Gay Men Would Donate Blood, If They Were Allowed
January is National Blood Donor Month. But for millions of gay men around the world, it's a reminder that from London to Los Angeles, gay men can't donate blood no matter how much they'd like to. Why? Because in the eyes of many health officials, men who have sex with men are shifty figures who might introduce sexually-transmitted diseases into the world's blood supply.
Laws banning gay men from donating blood sprang up in the mid 1980s, at the height of the HIV/AIDS crisis. In the U.S., the law went into affect in 1983, a full two years before then President Ronald Reagan publicly mentioned AIDS for the first time. Twenty-seven years later, the ban is still in full effect, celebrating another anniversary despite blood shortages in communities throughout the country.
Over in the United Kingdom, where there's also a ban, a new survey shows that if gay men were allowed to donate, close to 80 percent of them would. Instead, these folks are turned away, leaving blood supplies meager, and patients still in need.
Twenty-seven years ago, panic about HIV/AIDS motivated blood bans. But is that still the case today? Or is it just good old-fashioned homophobia at play?
According to UK gay rights mega-activist Peter Tatchell, it's homophobia, through and through.
"We all now carry the mark of the HIV ‘Anti-Christ,’" Tatchell writes. "Every single same-sexer in Britain is categorized by the National Blood Service as a potential purveyor of death and destruction. We are all reckless liars, who can never be trusted to behave with sexual responsibility or to tell the truth about our sexual history and HIV risk factors."
There definitely seems to be a double standard here. Blood policies in the U.S., the U.K., Canada and more lump all gay men into the category of promiscuous boys. Fair? Not really, especially when straight people have been known to engage in sex that health professionals would consider risky, too.
In 2010, gay blood bans just don't cut the mustard like many thought they did. In Canada, an attorney presented evidence earlier this month that suggested that universal bans on gay men donating blood aren't based on sound science or sociology.
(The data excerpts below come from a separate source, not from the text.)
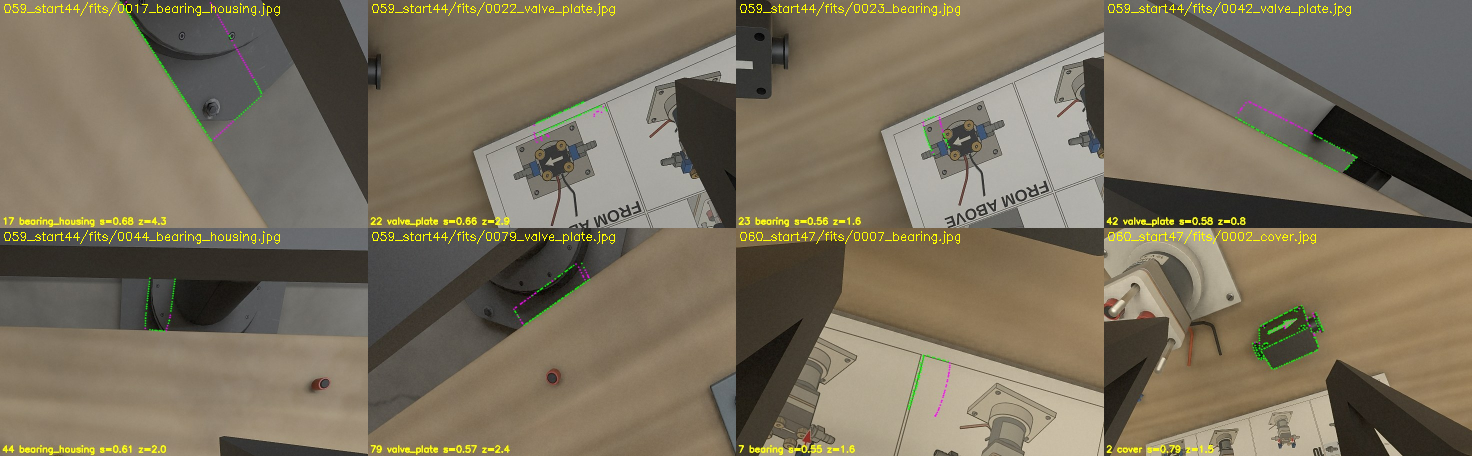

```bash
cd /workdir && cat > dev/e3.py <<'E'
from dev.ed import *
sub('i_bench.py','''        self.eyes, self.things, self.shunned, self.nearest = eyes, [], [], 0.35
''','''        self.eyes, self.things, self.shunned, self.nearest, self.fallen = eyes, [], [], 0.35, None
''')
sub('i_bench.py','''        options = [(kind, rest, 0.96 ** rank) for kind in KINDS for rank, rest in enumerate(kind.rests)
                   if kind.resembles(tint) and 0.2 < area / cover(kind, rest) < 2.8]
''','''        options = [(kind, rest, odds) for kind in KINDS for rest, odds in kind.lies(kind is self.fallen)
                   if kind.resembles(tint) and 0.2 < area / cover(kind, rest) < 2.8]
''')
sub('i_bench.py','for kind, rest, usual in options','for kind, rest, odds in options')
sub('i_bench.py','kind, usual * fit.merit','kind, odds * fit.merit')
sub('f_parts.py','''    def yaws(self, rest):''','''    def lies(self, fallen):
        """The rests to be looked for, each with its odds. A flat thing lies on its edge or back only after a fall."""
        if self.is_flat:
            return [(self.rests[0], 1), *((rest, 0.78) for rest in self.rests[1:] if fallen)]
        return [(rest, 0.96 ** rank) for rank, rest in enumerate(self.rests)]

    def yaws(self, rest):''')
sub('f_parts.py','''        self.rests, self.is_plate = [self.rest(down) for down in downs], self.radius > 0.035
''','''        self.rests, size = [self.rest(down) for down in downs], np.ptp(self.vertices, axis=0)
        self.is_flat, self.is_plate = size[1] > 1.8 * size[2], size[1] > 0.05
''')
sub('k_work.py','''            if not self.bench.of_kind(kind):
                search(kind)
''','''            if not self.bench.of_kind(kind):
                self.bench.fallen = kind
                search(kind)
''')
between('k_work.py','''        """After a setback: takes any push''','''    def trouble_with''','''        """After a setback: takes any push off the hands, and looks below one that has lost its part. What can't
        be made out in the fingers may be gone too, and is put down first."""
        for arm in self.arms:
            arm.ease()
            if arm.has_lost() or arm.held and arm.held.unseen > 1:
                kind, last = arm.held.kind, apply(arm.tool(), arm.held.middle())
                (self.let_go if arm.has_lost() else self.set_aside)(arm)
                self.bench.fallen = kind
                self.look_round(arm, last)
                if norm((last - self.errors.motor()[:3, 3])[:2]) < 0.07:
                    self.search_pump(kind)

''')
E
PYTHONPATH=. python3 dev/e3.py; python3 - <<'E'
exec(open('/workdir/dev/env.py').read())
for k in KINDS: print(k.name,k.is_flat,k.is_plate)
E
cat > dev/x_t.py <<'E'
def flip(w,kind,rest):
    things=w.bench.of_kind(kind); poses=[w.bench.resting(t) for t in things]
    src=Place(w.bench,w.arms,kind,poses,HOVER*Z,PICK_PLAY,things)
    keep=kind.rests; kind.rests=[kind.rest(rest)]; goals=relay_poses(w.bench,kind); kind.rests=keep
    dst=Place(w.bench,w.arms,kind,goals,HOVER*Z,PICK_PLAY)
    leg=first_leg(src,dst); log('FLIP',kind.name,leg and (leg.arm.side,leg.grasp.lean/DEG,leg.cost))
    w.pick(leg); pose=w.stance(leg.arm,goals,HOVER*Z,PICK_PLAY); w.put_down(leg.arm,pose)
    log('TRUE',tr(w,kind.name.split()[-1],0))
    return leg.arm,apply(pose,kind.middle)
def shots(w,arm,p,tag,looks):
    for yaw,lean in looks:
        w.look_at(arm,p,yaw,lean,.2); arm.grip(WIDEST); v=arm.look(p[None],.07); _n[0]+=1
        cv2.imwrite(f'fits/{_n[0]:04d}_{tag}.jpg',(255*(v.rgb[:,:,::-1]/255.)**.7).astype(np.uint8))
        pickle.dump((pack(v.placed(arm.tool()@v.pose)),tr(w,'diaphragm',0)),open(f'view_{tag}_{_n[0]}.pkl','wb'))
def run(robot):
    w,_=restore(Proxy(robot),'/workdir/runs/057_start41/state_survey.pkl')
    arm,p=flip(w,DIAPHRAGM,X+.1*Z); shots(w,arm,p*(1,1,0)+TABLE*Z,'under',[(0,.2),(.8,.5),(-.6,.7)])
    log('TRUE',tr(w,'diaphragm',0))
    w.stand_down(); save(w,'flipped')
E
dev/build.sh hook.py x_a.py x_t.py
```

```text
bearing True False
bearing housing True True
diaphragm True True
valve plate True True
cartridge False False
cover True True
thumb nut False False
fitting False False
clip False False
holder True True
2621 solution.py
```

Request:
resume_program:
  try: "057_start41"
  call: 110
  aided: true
In Canada, blanket bans on gay blood stretch to any man who has sex with another man, no matter if the man in question is in a monogamous relationship, no matter if the man in question practices safe-sex, and no matter if the man in question hasn't had sex with another dude since 1978.
That's pretty unacceptable. Nobody wants to threaten the safety of the world's blood supply. But at a time when blood shortages are as common as a Starbucks on a street corner, why discriminate against men who haven't engaged in the risky sexual behaviors that blood bank policies so often think they do?
There is a small ray of hope in this debate. A few countries -- France, Italy, Spain and Sweden, to name a few -- have switched their policy to allow gay men to donate, if said men haven't had sex in the past year. That's not perfect policy, but it sure is an improvement over 1977.
Ariel Boone over at To Love My Country perhaps put it best. "The policy stigmatizes gay men as diseased people who need to be quarantine," Boone writes.
We've fought for two decades to destroy the meme that queer people were diseased. We shouldn't allow blood banks, no matter where they are in the world, to get away with sending that message.